= Ann Zhang =

Chinese speed skater

Ann Zhang (張元元; born 21 June 1957) is a retired Chinese short track speed skating athlete and coach, who worked as the coach of the Australian short track team from 1996 to 2014.

== Early life ==
Zhang Yuanyuan was born on 21 June 1957. She hails from Heilongjiang. According to her Facebook profile, she studied at Harbin Sport University from 1981 to 1985. In 1988 she immigrated to Australia. Initially she took other jobs while she was teaching skating in sports clubs.

== Coaching career ==
Zhang, living in Brisbane, Australia, began her coaching career as the junior coach of the New South Wales selection in 1992. Four years later she was promoted to become the Australia national coach.

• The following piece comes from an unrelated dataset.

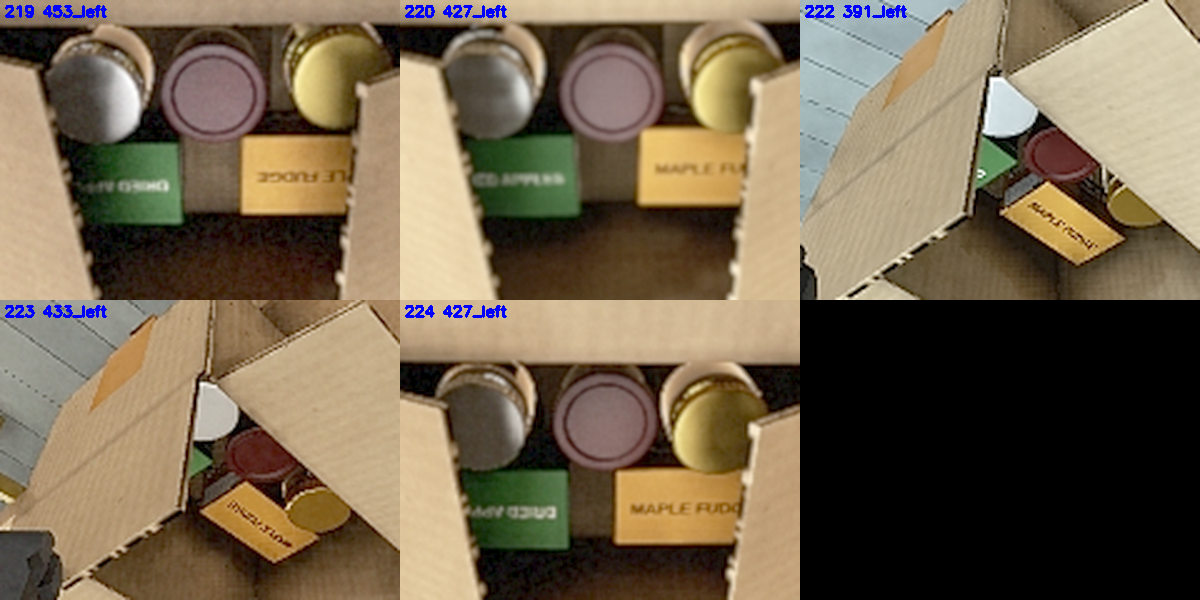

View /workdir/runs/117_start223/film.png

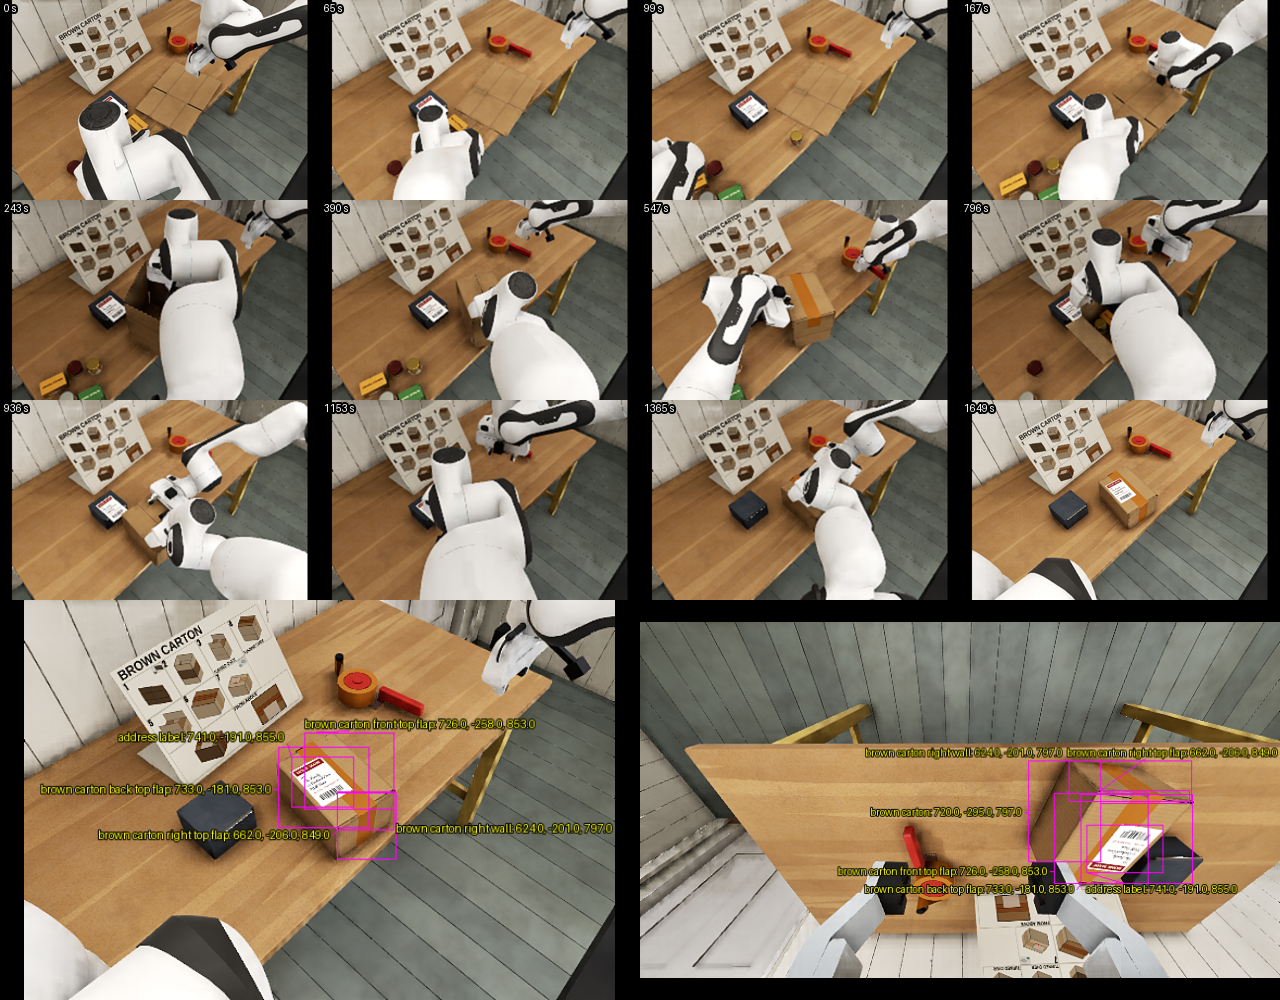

At that time, the country's short track team had already achieved considerable success, including the first medal for Australia at the Winter Olympics, a bronze medal in the relay at the Games in Lillehammer in 1994. After Zhang took over the team, an Australian short tracker was able to finish fourth in the Short Track World Cup in 1996. Zhang achieved her greatest successes as a coach at the Olympic Games. The short track team was successful in the 2002 Games in Salt Lake City. Steven Bradbury surprisingly won the first Winter Olympics gold medal for his country.

On 15 April 2014, Zhang stepped down as the Australian head coach and retired.

In 2019, Zhang briefly worked as an interim coach for the Singaporean national team.